Voici l’article :
Le 1er avril 2026, les ministres des États africains pionniers dans la mise en œuvre du Pacte mondial pour les migrations se sont réunis dans la capitale égyptienne pour arrêter une position continentale unifiée avant le Forum d’examen international prévu à New York.
Seize pays africains — le Tchad, l’Égypte, l’Eswatini, la Gambie, le Ghana, la Guinée-Bissau, le Kenya, le Lesotho, le Malawi, le Mali, le Maroc, le Nigeria, le Rwanda, le Sénégal, la Sierra Leone et le Zimbabwe — ont adopté ce mercredi une déclaration ministérielle conjointe à l’issue d’une réunion organisée au Caire à l’initiative de l’Égypte et de l’Organisation internationale pour les migrations (OIM).
Cette rencontre de haut niveau visait à dresser le bilan des progrès accomplis depuis le premier Forum international d’examen des migrations, tenu à New York en mai 2022, et à préparer une réponse africaine coordonnée pour le Forum de 2026, qui se tiendra dans la même ville.
Un front commun face aux défis migratoires
Dans leur déclaration, les ministres ont reconnu que la gouvernance des migrations sur le continent fait face à des complexités croissantes, malgré des avancées notables : l’adhésion de la plupart des États africains au Pacte mondial, ainsi que l’adoption de cadres continentaux tels que le Cadre de politique migratoire pour l’Afrique, le Protocole sur la libre circulation des personnes et la Convention de Kampala.

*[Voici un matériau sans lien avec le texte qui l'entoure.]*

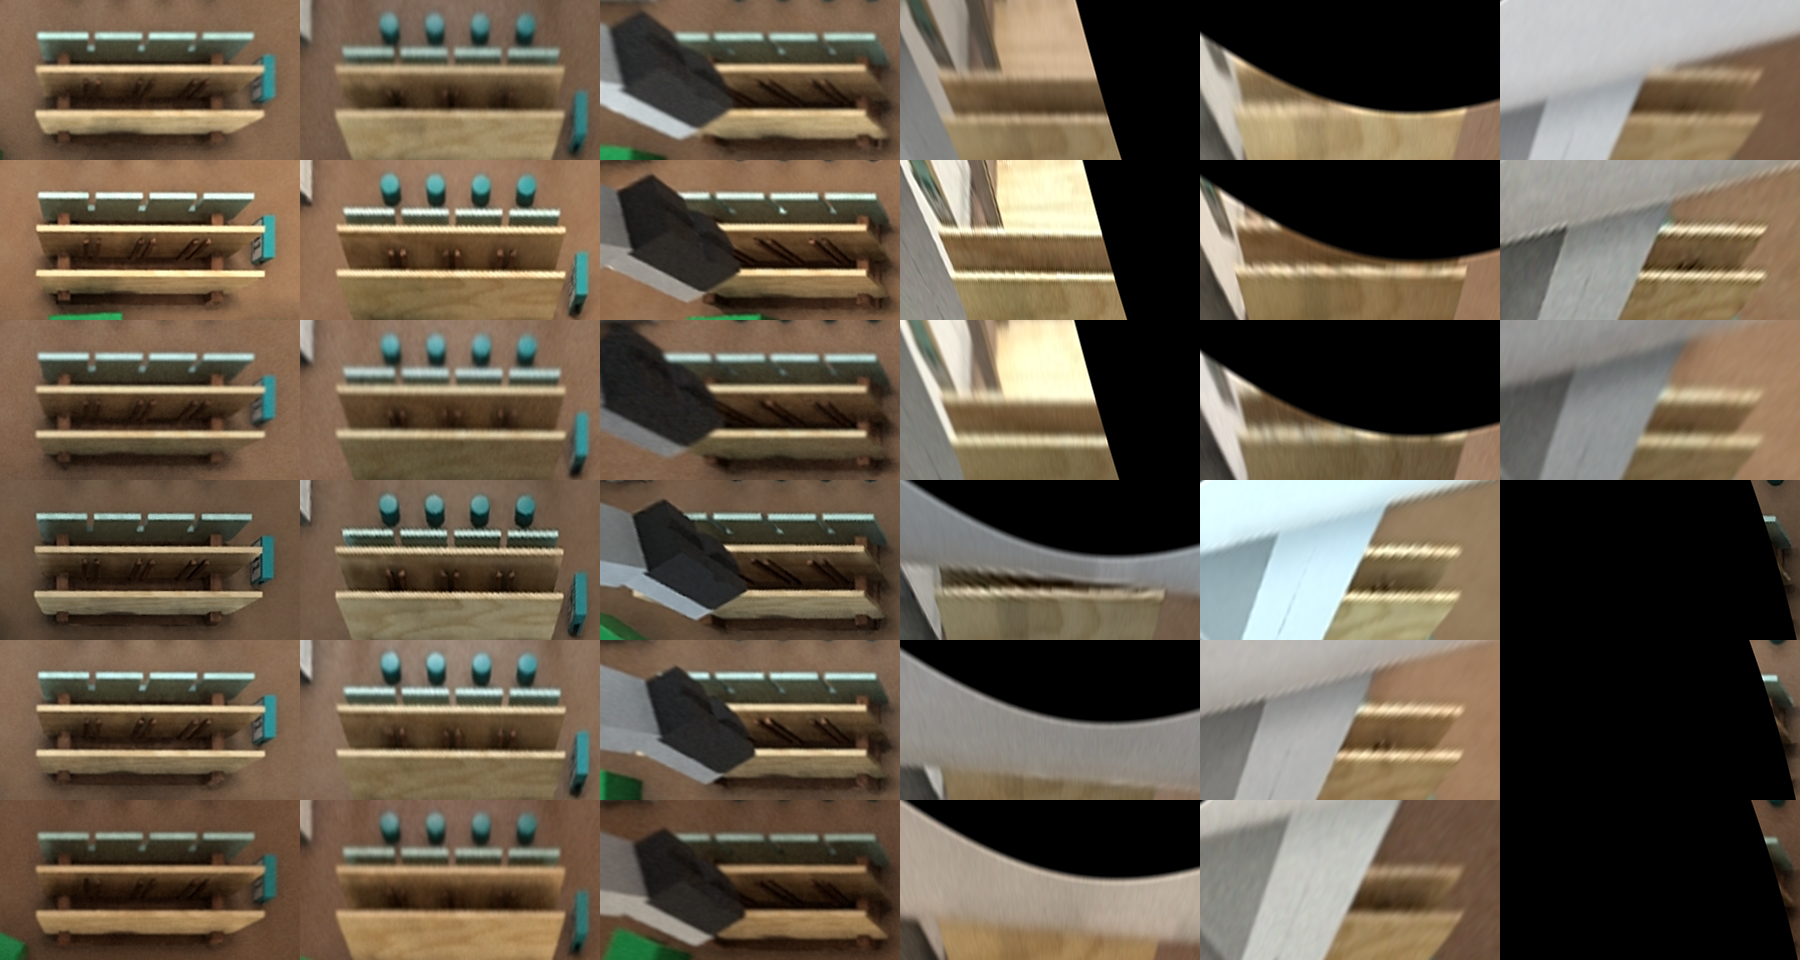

Les signataires ont notamment souligné que la majorité des migrations africaines restent intra-continentales, reflétant des dynamiques de mobilité régionale et des liens économiques et sociaux profonds entre pays du continent.
La déclaration identifie plusieurs facteurs structurels qui alimentent les flux migratoires : les inégalités économiques, la croissance démographique — en particulier la jeunesse — les conflits armés, l’insécurité dans le Sahel, ainsi que les effets du changement climatique sur les conditions de vie des populations.
Des engagements concrets
Les ministres ont arrêté une série d’engagements, parmi lesquels le renforcement des mécanismes de coordination continentale, la lutte contre la traite des êtres humains et le trafic de migrants, la promotion de voies migratoires sûres et régulières, ainsi que le développement de partenariats pour la mobilité des compétences et la reconnaissance mutuelle des qualifications.
Ils ont également appelé à la création d’un Fonds africain pour le développement et l’investissement de la diaspora, en partenariat avec l’Union africaine, et ont réaffirmé leur engagement en faveur du retour volontaire dans la dignité et de la réintégration durable des migrants.
La déclaration insiste par ailleurs sur la nécessité de combattre la désinformation autour des migrations et de promouvoir des récits équilibrés, fondés sur des données probantes, qui mettent en lumière les contributions positives des migrants.
Un rôle de premier plan pour le Kenya et le Maroc
Les ministres ont salué le rôle de chef de file du Kenya, désigné comme co-facilitateur de la déclaration finale du Forum d’examen international de 2026. Ils ont également rendu hommage à l’engagement du Maroc dans les initiatives migratoires continentales, notamment sa contribution à l’élaboration de l’Agenda africain pour les migrations depuis 2018 et la mise en place de l’Observatoire africain des migrations, chargé d’orienter les politiques publiques à partir de données fiables.
La réunion du Caire s’inscrit dans une série de concertations africaines récentes sur la question migratoire, après la réunion du comité technique spécialisé de l’Union africaine à Addis-Abeba en novembre 2025, le Neuvième Forum africain pour les migrations au Cap en décembre 2025, et une table ronde ministérielle organisée par l’OIM à Genève le 6 décembre dernier.